Which runtime are you using?
Spine-C, Spine-C#, SpineLua, SpineJS all use opaque pointers to store textures (although the latter two are prototyped languages). Look at how the animations are rendered and you can see possibly a way to 'log' which textures you are using.
However, I'm going to suggest a different approach: skins.
You see, to save memory and increase rendering performance, you should really be packing your regions/sprites into an Atlas. Generally speaking, textures are uploaded to power-of-two surfaces on the GPU (barring certain extensions). That means if your sprite isn't pow2 sized, extra space is added around the sprite to align it properly. I think one time I calculated an average wasted space of 40% in a game. 40% means you could have unused regions loaded on an atlas and still save more memory than having everything separate.
When you pack your regions into a single sheet, only the outer edges gain wasted space, and that's if the texture isn't pow2 on disk. (But why waste disk space)
Changing textures on the GPU is another performance bottleneck. If all of the regions are packed into the same texture, then this occurs less frequently; increasing the throughput.
BUT! If all of your regions (for a particular skin) are packed into the same texture, there's no way to drop them individually. ๐
You can drop whole skins if you pack skins into separate textures. There's no real runtime/dynamic trick to dropping a skin.
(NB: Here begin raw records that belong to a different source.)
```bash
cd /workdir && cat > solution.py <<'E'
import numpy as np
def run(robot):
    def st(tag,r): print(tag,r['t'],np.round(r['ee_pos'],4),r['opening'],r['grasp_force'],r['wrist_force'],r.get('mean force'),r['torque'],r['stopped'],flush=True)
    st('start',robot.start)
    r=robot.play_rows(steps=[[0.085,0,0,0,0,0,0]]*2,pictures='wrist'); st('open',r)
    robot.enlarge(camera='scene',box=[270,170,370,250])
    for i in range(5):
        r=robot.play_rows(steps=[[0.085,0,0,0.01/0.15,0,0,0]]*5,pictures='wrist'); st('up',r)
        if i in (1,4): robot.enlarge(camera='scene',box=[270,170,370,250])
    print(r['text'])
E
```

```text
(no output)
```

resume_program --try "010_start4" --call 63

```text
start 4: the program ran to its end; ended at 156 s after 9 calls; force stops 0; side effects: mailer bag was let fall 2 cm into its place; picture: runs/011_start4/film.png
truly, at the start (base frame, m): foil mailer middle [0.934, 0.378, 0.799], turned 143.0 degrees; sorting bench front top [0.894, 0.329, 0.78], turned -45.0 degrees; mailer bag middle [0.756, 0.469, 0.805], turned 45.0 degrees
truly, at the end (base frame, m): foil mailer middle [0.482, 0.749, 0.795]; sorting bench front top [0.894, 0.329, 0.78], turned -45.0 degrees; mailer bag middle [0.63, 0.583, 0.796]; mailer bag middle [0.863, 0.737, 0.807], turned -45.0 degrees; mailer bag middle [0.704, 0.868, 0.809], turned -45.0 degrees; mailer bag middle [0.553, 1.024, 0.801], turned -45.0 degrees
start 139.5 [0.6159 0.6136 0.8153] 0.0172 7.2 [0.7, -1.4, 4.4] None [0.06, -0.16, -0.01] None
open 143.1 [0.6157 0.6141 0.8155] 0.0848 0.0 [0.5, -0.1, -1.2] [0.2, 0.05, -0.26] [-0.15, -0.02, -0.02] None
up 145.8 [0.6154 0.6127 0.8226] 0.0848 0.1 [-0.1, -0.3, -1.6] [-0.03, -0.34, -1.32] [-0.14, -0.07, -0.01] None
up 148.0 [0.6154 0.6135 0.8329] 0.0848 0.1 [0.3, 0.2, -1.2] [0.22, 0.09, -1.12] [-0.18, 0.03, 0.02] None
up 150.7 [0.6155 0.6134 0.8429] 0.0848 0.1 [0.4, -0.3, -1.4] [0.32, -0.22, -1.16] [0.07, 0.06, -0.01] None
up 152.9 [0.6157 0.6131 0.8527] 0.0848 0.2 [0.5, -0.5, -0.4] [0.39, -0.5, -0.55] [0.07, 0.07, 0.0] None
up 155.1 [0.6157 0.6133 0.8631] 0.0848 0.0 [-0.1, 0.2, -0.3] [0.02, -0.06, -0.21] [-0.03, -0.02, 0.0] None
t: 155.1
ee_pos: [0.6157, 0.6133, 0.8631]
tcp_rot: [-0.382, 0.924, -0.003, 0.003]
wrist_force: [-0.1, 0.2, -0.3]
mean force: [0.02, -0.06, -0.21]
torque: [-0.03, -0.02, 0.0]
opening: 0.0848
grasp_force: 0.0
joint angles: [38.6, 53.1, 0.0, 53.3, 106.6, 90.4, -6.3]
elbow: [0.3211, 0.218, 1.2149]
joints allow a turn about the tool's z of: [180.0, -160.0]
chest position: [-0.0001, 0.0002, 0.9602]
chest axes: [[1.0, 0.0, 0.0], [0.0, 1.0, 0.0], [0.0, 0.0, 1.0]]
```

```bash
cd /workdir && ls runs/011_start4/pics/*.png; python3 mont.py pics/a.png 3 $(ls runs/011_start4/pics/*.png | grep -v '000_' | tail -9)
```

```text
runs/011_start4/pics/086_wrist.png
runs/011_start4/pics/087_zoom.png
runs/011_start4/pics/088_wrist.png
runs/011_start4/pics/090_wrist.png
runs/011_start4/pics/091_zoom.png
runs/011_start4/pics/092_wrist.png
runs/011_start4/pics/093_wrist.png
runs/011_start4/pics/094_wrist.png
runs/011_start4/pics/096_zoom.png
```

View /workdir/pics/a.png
You can just say: "Hey, this level doesn't use Zombies" and just not load it to begin with. You will have to iterate over the skins to update the renderObject pointers (or null them out) before calling 'setSkin' on the spSkeleton.
==========================
My Level descriptor files specify level assets at the top (in a Library structure). The Libraries are chained together, so when I'm searching for an asset, it looks in the local library, then chains up to it's parent. The root parent contains all assets that the entire game uses (e.g. fonts). If your game uses a lot of the same animations with different skins in different levels, then the SkeletonData would probably be in an intermediate library with the skins in the level library.
That way, when you end a level, the local library is released and it takes the assets with it.